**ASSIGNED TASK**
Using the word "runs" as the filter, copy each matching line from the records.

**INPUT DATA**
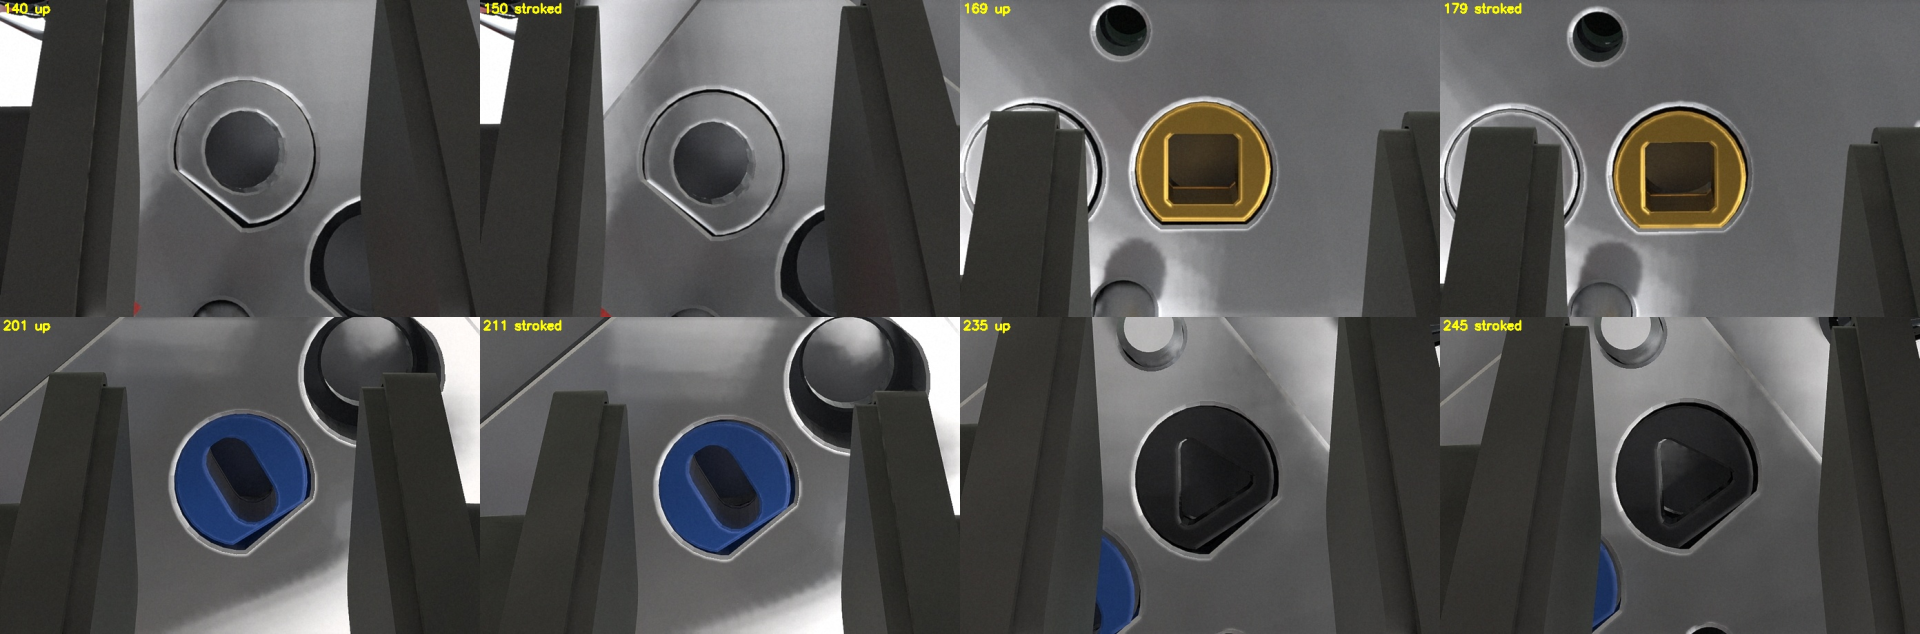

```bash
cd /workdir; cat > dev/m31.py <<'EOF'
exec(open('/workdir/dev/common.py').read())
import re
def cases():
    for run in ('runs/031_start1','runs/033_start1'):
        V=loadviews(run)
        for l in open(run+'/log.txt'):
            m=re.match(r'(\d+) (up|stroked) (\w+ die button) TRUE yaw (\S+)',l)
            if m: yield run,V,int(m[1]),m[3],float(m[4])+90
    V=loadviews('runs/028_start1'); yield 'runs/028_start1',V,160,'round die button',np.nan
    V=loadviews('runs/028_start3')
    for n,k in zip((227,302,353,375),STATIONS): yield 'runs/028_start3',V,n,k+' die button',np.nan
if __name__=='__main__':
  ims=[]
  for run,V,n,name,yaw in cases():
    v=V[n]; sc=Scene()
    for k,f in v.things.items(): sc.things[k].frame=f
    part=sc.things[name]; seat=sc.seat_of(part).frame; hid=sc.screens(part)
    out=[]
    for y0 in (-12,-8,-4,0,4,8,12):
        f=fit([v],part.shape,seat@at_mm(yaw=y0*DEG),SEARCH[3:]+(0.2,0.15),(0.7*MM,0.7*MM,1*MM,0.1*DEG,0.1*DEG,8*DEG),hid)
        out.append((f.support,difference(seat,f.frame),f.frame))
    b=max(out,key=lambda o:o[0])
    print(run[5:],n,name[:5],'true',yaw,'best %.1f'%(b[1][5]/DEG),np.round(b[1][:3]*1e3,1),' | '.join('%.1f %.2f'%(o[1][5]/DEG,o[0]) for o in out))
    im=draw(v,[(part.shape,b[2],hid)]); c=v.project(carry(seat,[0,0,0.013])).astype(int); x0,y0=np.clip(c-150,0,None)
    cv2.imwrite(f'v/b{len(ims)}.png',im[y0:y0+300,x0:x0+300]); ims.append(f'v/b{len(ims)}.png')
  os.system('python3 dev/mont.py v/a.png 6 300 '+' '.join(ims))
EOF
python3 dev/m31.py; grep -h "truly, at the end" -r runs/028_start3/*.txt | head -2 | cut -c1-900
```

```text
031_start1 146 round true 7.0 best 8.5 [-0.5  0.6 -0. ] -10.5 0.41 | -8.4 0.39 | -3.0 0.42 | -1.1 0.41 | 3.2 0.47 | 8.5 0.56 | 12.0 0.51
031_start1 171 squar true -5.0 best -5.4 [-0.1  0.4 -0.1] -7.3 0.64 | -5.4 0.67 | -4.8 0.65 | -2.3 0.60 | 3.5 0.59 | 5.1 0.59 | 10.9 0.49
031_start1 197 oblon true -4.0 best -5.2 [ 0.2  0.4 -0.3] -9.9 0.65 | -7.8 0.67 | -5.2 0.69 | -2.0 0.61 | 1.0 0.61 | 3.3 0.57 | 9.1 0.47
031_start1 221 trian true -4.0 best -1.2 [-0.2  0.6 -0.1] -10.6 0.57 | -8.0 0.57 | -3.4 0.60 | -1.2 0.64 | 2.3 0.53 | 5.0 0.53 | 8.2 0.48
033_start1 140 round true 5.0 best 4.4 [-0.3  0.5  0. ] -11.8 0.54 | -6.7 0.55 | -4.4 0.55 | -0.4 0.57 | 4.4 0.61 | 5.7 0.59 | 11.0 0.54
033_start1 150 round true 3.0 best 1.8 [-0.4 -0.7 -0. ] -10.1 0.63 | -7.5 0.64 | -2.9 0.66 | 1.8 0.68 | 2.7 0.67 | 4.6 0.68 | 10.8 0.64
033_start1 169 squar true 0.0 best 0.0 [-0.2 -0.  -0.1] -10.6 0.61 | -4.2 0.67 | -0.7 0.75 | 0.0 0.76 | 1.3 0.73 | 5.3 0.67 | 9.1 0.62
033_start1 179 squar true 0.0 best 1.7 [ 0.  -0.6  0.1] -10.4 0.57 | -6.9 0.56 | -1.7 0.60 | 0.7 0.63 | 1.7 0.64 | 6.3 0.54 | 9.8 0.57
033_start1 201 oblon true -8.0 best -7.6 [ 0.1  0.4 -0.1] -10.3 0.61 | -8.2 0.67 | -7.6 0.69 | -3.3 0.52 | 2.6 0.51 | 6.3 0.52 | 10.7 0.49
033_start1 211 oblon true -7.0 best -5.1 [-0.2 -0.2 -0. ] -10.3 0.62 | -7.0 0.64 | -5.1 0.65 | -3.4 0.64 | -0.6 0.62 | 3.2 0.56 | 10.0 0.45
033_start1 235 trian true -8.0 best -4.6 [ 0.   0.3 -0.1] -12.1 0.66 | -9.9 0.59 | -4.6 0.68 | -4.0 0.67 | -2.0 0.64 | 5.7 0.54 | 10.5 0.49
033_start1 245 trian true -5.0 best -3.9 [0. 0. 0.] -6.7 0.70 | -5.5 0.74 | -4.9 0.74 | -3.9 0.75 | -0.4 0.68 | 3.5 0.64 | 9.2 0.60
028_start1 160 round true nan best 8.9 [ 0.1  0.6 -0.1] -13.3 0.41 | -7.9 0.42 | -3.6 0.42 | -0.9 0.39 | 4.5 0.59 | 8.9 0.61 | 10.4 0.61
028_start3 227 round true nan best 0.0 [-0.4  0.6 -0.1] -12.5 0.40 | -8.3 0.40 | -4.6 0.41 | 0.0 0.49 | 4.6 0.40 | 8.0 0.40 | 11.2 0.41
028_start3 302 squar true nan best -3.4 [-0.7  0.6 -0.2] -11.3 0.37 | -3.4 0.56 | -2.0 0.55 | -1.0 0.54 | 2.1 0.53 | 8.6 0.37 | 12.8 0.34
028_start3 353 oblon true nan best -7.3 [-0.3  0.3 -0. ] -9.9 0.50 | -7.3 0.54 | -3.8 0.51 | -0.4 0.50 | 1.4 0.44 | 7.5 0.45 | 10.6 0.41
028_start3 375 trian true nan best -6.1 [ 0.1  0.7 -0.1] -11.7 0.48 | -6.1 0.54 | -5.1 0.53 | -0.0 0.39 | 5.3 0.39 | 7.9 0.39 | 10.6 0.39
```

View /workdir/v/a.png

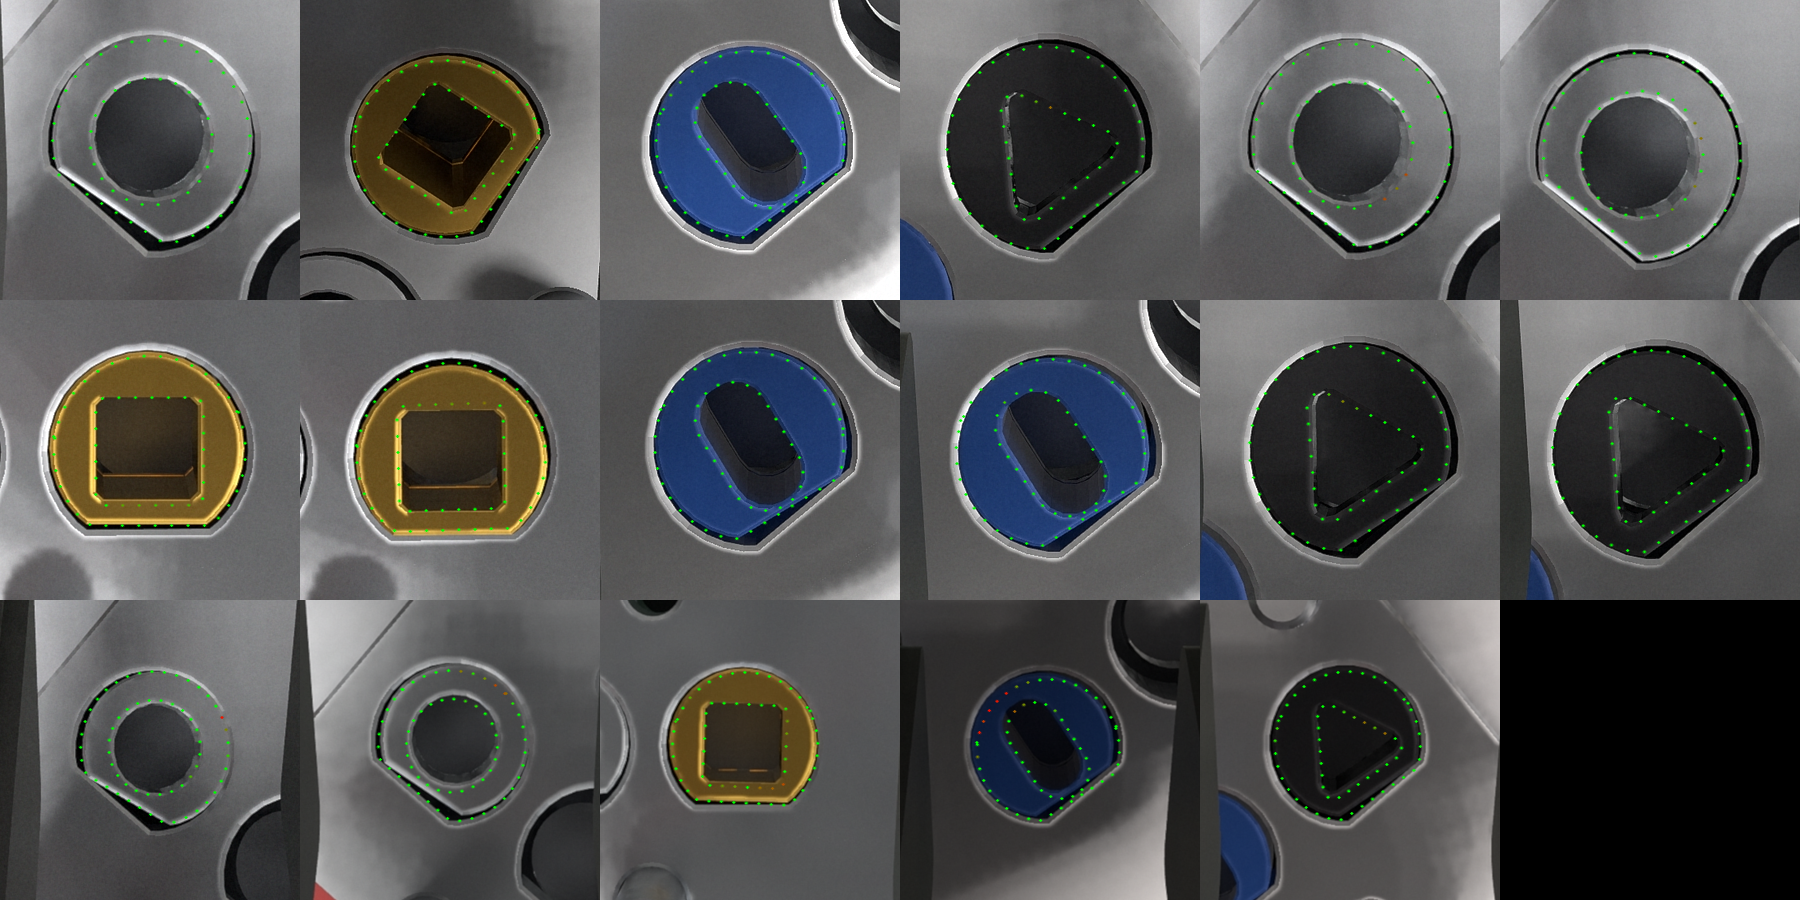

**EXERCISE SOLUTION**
    for run in ('runs/031_start1','runs/033_start1'):
    V=loadviews('runs/028_start1'); yield 'runs/028_start1',V,160,'round die button',np.nan
    V=loadviews('runs/028_start3')
    for n,k in zip((227,302,353,375),STATIONS): yield 'runs/028_start3',V,n,k+' die button',np.nan
python3 dev/m31.py; grep -h "truly, at the end" -r runs/028_start3/*.txt | head -2 | cut -c1-900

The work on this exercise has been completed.